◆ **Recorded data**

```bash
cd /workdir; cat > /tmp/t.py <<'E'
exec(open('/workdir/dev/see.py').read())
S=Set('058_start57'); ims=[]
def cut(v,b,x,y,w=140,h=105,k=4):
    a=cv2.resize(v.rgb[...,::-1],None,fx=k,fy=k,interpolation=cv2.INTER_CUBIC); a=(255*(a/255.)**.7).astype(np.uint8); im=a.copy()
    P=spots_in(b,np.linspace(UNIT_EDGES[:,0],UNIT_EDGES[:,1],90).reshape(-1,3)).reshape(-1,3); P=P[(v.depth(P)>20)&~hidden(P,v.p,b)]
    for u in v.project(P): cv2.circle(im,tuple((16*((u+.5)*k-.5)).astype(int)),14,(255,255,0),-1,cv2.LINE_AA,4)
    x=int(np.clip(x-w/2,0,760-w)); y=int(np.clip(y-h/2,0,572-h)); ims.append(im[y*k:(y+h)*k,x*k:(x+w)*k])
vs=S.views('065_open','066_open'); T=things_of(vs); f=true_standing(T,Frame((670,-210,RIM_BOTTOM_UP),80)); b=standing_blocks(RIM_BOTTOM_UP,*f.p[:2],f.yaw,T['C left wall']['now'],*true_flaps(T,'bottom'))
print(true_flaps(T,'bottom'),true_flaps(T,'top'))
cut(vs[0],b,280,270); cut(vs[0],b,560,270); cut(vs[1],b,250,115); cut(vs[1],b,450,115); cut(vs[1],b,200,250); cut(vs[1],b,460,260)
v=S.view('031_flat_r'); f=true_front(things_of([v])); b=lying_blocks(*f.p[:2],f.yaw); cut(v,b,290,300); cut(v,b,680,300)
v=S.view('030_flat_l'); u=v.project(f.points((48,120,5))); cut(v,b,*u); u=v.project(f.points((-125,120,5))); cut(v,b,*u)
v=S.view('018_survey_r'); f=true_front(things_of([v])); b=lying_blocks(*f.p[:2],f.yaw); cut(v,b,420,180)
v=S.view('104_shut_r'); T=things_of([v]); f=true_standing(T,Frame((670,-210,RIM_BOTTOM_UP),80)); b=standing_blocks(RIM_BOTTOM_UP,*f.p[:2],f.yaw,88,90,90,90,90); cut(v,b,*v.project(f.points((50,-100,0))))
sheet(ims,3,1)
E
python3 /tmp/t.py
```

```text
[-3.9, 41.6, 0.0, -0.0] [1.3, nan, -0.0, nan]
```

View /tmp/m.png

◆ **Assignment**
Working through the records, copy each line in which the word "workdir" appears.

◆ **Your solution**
cd /workdir; cat > /tmp/t.py <<'E'
exec(open('/workdir/dev/see.py').read())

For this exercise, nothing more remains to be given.